Relieve and dismiss from military service:

  • Rear-Admiral Yuriy Prokopyevich Yeremin, Chief, Navy Military Training-Scientific Center “Naval Academy” (1st Branch, St. Petersburg).
  • General-Major Aleksandr Viktorovich Shapekin, Chief of Staff, First Deputy Commander, Operational-Strategic Command of Aerospace Defense.

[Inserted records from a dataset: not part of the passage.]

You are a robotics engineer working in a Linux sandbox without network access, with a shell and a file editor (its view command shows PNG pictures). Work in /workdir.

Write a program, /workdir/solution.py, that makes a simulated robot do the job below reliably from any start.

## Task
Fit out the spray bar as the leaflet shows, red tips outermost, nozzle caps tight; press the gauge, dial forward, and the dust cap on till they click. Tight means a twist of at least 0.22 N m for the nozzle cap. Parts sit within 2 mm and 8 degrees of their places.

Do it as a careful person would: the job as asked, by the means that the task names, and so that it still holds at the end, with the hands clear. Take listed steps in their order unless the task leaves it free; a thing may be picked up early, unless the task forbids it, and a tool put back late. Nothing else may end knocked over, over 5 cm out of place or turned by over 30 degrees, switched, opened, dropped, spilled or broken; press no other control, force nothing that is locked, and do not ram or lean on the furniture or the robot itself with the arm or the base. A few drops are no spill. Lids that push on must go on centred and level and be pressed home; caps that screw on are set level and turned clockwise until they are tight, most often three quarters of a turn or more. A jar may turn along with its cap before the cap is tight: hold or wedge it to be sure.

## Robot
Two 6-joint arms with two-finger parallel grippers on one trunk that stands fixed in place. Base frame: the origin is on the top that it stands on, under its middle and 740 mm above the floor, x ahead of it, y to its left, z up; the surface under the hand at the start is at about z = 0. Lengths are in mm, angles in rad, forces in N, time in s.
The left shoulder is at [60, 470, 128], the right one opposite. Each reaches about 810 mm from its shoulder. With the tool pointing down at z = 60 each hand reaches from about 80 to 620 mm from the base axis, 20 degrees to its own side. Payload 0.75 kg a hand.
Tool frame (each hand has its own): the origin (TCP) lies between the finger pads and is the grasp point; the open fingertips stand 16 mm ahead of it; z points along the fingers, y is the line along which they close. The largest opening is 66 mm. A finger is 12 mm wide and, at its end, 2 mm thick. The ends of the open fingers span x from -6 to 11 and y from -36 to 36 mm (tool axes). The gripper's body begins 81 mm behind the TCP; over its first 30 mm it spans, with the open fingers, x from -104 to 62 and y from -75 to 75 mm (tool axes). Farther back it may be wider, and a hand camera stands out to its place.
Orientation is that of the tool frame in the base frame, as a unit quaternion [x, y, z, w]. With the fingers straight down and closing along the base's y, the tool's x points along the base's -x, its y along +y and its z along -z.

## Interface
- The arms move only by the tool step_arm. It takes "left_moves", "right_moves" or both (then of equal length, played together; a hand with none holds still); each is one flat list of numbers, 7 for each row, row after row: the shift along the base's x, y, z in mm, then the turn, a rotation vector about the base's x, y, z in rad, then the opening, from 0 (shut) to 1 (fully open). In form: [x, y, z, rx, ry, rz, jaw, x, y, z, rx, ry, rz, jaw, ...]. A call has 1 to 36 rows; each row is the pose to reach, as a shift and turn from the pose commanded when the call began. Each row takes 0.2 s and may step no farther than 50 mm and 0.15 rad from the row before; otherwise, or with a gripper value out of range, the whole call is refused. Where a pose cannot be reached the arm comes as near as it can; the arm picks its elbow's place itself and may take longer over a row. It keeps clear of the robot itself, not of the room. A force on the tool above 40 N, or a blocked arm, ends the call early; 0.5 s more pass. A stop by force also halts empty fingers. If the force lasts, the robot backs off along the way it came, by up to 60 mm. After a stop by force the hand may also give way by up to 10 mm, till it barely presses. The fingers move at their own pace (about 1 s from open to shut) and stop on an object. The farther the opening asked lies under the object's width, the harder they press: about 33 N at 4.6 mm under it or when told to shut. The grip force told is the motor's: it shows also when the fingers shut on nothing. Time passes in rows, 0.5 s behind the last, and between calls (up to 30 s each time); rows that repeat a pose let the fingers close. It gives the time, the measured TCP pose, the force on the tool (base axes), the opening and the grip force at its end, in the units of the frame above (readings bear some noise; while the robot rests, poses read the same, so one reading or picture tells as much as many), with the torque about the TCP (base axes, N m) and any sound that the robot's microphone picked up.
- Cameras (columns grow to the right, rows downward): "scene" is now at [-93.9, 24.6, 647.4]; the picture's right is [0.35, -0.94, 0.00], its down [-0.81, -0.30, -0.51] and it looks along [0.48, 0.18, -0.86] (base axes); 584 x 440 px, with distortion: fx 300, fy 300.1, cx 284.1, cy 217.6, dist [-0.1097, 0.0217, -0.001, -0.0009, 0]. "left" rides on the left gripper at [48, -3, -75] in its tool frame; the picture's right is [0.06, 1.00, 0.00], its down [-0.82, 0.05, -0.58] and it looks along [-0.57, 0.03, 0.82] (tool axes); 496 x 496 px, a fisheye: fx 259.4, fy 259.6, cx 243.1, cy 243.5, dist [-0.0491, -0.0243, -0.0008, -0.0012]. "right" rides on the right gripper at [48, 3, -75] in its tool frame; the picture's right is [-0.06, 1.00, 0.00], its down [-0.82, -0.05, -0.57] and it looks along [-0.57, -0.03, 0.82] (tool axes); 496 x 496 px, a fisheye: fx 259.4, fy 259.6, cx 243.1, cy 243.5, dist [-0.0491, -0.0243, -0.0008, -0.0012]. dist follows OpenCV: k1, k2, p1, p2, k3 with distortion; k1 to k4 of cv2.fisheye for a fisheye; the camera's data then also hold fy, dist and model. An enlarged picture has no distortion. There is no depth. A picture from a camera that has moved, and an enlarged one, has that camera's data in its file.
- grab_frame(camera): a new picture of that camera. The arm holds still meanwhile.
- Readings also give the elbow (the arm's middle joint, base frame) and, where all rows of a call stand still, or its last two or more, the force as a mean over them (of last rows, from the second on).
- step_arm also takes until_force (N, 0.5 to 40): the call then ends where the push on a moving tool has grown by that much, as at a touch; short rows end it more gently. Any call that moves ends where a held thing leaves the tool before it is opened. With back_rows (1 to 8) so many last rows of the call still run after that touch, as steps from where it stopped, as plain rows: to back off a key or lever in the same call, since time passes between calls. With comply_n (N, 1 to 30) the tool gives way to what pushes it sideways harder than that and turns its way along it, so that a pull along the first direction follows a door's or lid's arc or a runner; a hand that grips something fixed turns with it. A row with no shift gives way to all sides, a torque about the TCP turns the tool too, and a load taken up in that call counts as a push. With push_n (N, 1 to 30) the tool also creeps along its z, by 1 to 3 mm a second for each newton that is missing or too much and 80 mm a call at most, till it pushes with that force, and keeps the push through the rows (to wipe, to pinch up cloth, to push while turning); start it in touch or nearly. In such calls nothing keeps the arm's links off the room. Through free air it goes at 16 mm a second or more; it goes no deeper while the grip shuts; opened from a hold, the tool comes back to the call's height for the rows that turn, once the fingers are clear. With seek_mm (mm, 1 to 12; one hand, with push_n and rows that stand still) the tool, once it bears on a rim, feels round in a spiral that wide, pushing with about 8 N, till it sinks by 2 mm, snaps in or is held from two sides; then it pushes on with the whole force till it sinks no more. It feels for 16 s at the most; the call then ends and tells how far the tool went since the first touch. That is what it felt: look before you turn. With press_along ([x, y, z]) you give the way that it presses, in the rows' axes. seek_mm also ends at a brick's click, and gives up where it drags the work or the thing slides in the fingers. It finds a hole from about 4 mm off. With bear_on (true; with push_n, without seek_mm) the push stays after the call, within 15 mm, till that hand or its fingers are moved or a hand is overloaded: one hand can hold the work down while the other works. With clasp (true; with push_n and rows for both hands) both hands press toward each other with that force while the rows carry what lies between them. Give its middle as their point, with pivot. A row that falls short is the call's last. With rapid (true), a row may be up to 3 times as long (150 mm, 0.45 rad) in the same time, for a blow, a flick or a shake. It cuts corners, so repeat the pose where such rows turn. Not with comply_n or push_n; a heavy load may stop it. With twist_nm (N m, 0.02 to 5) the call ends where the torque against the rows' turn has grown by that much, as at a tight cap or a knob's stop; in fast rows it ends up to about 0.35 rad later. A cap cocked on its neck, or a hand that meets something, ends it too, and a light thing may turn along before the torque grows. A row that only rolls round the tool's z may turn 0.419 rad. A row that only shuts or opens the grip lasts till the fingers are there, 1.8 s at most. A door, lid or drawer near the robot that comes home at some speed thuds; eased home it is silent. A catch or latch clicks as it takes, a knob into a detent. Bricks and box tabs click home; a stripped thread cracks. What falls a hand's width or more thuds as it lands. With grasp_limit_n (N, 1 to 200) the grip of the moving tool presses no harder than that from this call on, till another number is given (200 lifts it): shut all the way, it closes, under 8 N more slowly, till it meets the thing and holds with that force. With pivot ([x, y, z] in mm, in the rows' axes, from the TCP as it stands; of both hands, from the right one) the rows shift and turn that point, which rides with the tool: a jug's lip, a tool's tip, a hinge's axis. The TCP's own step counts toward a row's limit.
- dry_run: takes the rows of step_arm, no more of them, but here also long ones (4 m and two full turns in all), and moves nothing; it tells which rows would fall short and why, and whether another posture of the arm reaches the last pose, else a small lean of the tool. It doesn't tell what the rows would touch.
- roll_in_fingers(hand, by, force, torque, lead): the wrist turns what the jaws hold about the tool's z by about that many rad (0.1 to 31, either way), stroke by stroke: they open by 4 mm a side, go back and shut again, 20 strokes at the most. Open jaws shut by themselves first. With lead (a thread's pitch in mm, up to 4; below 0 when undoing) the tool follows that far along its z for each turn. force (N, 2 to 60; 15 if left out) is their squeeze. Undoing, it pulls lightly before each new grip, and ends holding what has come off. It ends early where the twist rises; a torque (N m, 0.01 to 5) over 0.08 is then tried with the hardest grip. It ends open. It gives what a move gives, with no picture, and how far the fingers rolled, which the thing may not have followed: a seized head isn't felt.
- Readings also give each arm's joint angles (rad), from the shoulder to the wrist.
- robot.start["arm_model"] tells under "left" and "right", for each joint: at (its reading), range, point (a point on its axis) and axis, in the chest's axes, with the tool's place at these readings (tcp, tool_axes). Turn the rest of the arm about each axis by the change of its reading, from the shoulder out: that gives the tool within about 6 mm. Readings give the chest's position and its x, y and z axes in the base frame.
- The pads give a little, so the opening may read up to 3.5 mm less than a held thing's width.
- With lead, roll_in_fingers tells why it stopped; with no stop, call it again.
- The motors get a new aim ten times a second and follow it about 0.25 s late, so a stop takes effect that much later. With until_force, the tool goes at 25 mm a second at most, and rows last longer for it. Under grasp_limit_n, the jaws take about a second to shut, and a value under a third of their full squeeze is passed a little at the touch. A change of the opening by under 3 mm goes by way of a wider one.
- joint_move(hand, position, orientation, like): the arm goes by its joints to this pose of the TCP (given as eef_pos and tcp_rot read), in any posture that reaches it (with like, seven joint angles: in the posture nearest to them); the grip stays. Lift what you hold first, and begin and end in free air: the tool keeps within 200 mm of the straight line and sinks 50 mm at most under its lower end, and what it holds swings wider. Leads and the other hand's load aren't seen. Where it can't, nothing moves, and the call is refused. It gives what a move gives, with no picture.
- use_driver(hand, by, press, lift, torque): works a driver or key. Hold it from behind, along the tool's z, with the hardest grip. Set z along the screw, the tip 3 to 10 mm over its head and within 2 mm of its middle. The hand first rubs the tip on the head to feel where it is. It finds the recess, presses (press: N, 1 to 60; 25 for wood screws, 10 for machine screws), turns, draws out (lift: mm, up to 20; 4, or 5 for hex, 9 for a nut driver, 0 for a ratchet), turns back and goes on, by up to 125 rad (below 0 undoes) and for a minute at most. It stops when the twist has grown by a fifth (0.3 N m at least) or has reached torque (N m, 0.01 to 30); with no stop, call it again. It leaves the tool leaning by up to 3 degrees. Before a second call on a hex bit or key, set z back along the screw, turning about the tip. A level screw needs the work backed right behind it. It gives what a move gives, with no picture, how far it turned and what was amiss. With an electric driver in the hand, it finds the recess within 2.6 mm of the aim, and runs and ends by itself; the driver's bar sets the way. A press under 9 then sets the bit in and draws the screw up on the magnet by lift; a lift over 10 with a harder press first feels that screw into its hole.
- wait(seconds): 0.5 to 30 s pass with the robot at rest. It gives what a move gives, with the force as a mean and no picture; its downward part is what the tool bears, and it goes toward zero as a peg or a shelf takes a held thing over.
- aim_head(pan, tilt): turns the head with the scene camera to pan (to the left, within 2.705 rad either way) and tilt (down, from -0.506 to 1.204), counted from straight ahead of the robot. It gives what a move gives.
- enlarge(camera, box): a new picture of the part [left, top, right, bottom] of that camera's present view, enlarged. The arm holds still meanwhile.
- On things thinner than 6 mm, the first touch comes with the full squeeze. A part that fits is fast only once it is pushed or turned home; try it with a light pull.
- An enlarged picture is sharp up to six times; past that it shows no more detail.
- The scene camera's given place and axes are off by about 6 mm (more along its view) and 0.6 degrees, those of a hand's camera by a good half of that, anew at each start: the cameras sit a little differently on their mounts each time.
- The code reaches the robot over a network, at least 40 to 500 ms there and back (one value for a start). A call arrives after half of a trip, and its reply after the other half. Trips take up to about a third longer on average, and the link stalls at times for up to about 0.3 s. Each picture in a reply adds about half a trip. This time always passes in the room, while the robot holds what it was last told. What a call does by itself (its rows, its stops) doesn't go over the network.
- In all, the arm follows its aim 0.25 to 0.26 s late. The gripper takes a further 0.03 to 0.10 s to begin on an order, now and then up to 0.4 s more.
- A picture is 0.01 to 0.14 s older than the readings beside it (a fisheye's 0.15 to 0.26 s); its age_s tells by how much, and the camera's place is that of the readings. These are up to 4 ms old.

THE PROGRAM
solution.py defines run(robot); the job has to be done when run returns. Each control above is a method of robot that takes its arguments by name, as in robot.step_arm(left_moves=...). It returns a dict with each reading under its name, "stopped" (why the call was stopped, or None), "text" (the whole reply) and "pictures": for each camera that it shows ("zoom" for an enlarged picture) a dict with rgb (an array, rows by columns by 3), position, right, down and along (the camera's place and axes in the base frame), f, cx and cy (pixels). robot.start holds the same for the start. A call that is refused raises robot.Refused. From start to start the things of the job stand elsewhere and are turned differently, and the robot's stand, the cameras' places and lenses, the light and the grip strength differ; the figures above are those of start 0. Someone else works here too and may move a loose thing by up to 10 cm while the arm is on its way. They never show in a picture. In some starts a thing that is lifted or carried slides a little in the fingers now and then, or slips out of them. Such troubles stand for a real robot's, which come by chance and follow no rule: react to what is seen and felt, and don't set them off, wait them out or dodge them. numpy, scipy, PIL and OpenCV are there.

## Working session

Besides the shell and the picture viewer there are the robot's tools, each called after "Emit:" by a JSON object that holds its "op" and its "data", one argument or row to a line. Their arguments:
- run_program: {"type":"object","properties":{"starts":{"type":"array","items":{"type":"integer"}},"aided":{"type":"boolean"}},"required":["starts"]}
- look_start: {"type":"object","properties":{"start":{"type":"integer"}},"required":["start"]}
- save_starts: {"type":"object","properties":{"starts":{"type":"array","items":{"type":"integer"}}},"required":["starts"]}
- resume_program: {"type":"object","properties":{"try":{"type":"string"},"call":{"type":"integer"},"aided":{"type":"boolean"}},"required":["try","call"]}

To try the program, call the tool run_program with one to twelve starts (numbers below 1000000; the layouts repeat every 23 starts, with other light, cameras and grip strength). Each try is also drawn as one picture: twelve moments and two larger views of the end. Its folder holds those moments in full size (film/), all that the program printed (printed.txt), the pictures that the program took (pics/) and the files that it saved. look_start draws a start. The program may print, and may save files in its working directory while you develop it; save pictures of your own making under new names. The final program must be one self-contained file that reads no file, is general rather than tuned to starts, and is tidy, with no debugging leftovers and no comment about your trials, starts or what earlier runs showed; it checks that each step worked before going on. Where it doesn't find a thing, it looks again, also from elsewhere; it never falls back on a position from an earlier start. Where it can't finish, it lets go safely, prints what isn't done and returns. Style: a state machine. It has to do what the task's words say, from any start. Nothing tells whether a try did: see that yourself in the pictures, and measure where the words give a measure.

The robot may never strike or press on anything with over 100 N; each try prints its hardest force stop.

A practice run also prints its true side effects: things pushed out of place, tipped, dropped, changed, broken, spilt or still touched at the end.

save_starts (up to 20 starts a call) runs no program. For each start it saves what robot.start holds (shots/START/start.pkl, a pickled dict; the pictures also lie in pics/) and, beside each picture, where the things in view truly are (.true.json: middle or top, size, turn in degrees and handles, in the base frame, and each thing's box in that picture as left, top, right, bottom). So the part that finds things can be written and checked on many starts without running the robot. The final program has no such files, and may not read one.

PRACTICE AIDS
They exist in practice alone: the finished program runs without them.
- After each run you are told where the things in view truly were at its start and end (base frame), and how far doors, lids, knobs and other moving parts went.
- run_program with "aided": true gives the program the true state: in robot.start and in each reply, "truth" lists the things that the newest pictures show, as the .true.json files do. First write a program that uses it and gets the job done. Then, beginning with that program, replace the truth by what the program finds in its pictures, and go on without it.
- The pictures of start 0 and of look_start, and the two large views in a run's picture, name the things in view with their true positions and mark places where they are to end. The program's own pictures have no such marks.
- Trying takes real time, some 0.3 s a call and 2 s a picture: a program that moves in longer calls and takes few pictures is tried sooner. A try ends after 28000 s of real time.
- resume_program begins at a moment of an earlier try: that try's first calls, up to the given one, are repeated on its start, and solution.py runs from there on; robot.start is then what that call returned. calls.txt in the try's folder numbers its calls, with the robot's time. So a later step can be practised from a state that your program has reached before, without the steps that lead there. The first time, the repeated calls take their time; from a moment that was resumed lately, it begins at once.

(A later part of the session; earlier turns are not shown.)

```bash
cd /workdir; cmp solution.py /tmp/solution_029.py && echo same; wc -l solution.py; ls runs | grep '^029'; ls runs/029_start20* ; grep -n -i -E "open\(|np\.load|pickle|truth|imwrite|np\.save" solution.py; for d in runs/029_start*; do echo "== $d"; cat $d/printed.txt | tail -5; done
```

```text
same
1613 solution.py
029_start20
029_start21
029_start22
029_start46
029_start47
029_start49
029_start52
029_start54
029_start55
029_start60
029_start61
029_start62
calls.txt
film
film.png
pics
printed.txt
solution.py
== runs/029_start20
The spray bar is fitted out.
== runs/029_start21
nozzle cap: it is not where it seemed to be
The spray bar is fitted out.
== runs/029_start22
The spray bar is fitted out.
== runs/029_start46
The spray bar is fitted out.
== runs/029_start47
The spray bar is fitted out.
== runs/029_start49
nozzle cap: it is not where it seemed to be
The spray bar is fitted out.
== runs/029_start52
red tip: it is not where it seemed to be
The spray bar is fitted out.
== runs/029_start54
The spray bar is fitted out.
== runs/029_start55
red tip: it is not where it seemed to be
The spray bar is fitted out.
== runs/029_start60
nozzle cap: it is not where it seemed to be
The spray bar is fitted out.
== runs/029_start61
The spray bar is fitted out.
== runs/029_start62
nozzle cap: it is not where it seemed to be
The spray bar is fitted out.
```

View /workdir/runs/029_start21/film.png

Dismiss from military service:

  • Army General Aleksey Fedorovich Maslov.

Cadre Changes

In yesterday’s decree, President Medvedev retired General-Lieutenant Sadofyev, Deputy CINC of the Air Forces and Aviation Chief.  As you’ve read, he was sometimes the service’s spokesman, especially on modernization issues.  Sadofyev turned 55 (normal age limit for two-stars) in January.  At one time,  he looked like a candidate to replace Air Forces CINC, General-Colonel Zelin, who continues to serve. 

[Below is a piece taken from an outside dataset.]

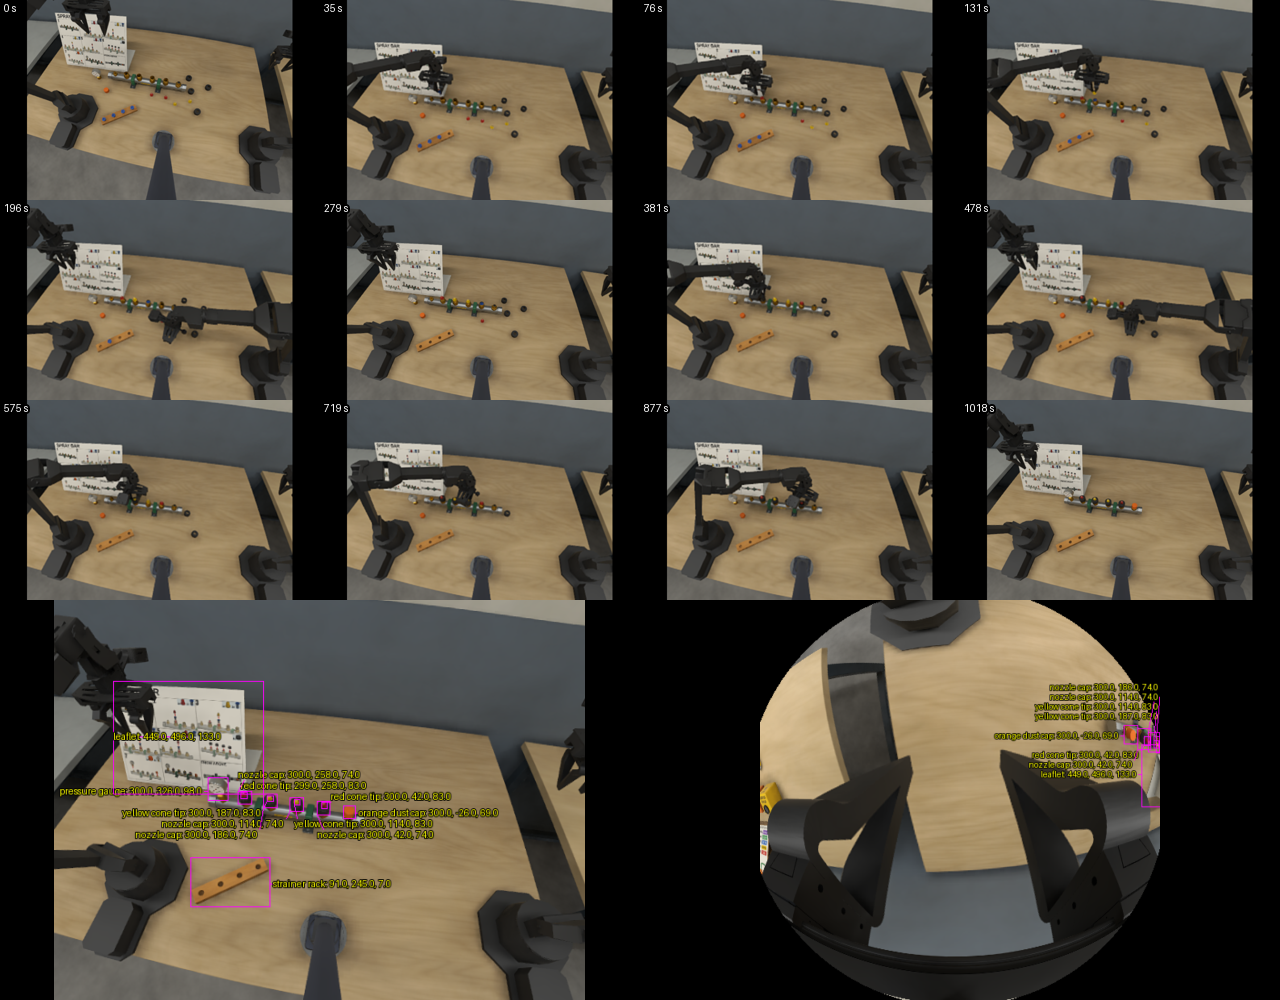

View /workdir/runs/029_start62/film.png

Medvedev made General-Major Vladimir Gradusov Deputy CINC of the Air Forces.  He wasn’t given the Aviation Chief title to replace Sadofyev directly.  But he has the background for it.

General-Major Gradusov

As the decree said, Gradusov comes from the 185th Combat Training and Combat Employment Center in Ashuluk.  Krasnaya zvezda recently profiled him. 

He’s 53 (maybe 52).  Native of Moscow Oblast.  Trained at the Kharkov Higher Military Aviation School for Pilots.  Served as pilot-instructor at Kharkov.  Commanded the training squadron at the Krasnodar Higher Aviation School,  training foreign students on the L-39 and MiG-21. 

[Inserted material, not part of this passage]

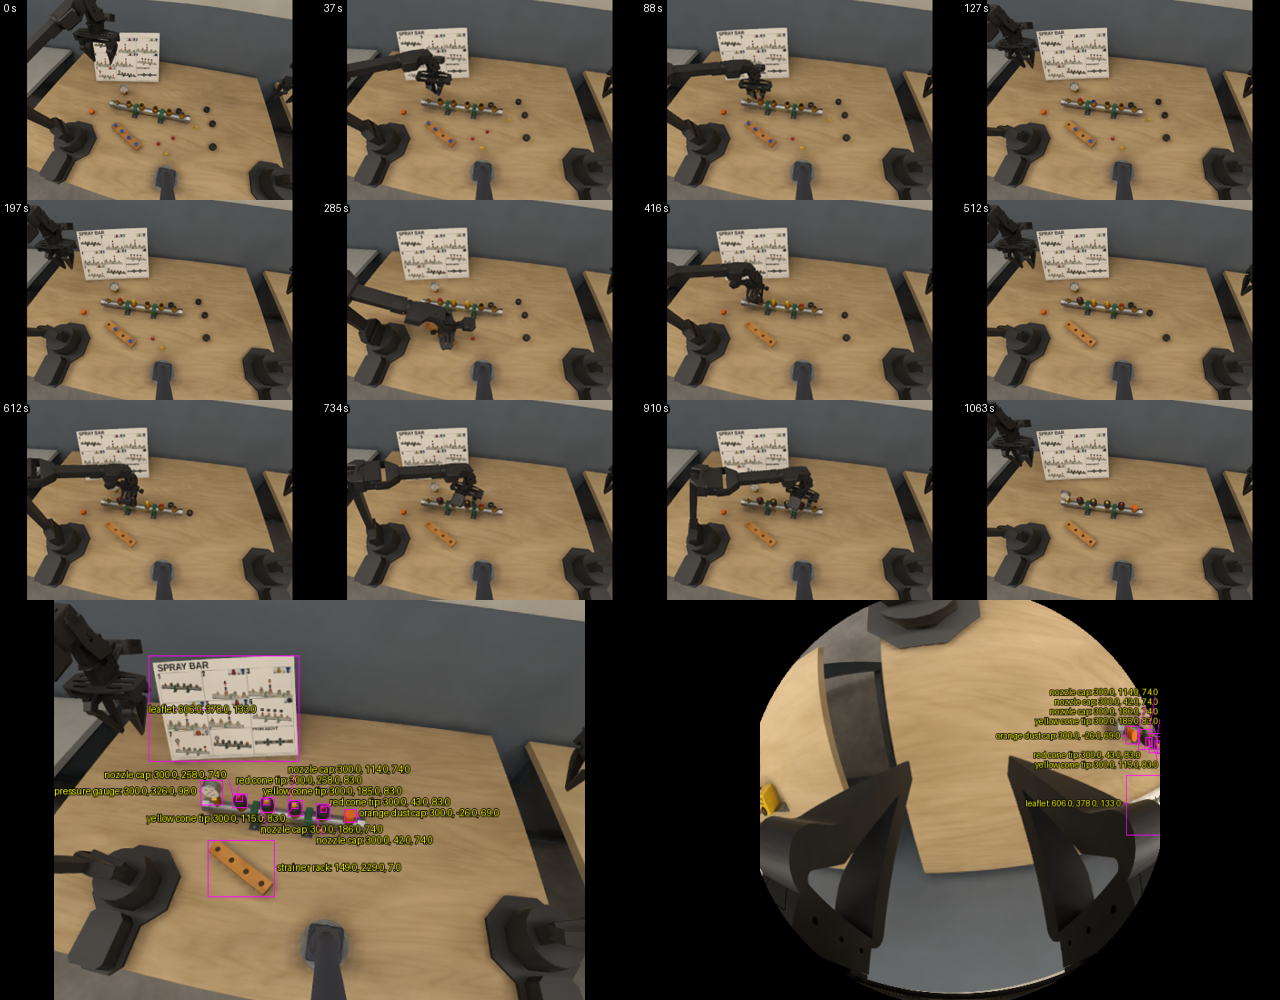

He’s commanded fighter regiments, and served in the former Kiev, North Caucasus, Transbaykal, and Siberian MDs.  In 2003, he left the post of aviation chief of the Siberian MD’s air and air defense army for the training center job in Ashuluk. 

He’s mastered the L-29, L-39, MiG-21 (all mods), MiG-29, MiG-31, and An-26.  Apparently not a Sukhoy guy.  KZ notes without elaboration that Gradusov has been in combat.

But on with the decree . . .

Appoint:

  • Colonel Andrey Mikhaylovich Bulyga, Chief, Material-Technical Support Planning and Coordination Directorate, Central MD.
  • General-Major Vladimir Yuryevich Gradusov, Deputy CINC, Air Forces, relieved as Chief, 185th Combat Training and Combat Employment Center.
  • Lieutenant Colonel Andrey Borisovich Yefimov, Chief, Missile-Artillery Armament Service, Southern MD.
  • General-Major Fraiz Fazlyakhmetovich Salyyev, Chief, Technical Support Directorate, Central MD, relieved as Chief, Technical Support Directorate, Southern MD.
  • Colonel Mikhail Anatolyevich Khvostenkov, Chief, Missile-Artillery Armament Service, Eastern MD.

Relieve and dismiss from military service:

  • Rear-Admiral Vitaliy Nikolayevich Ivanov, Chief of Fleet Communications, Deputy Chief of Staff for Communications, Pacific Fleet.
  • General-Lieutenant Igor Vasilyevich Sadofyev, Chief of Aviation, Deputy CINC of the Air Forces for Aviation.

Cadre Changes

This is President Medvedev’s decree from Monday which has the swap of General-Lieutenant Zarudnitskiy for Tretyak as Chief of the GOU.

Relieve:

  • General-Major Valeriy Leonidovich Shemyakin, Deputy Commander, Military-Transport Aviation.

Relieve and dismiss from military service:

  • General-Major Yevgeniy Anatolyevich Derbin, Deputy Chief, State Administration and National Security Faculty, RF Armed Forces Military Academy of the General Staff.
  • General-Lieutenant Andrey Vitalyevich Tretyak, Chief, Main Operations Directorate, RF Armed Forces General Staff — Deputy Chief, RF Armed Forces General Staff.

Appoint:

  • Colonel Dmitriy Anatolyevich Voloshin, Chief, Combat Training, Long-Range, Military-Transport and Special Aviation, Chief Inspector-Pilot.
  • General-Lieutenant Vladimir Borisovich Zarudnitskiy, Chief, Main Operations Directorate, RF Armed Forces General Staff, Deputy Chief, RF Armed Forces General Staff, relieved as Deputy Commander, Southern MD.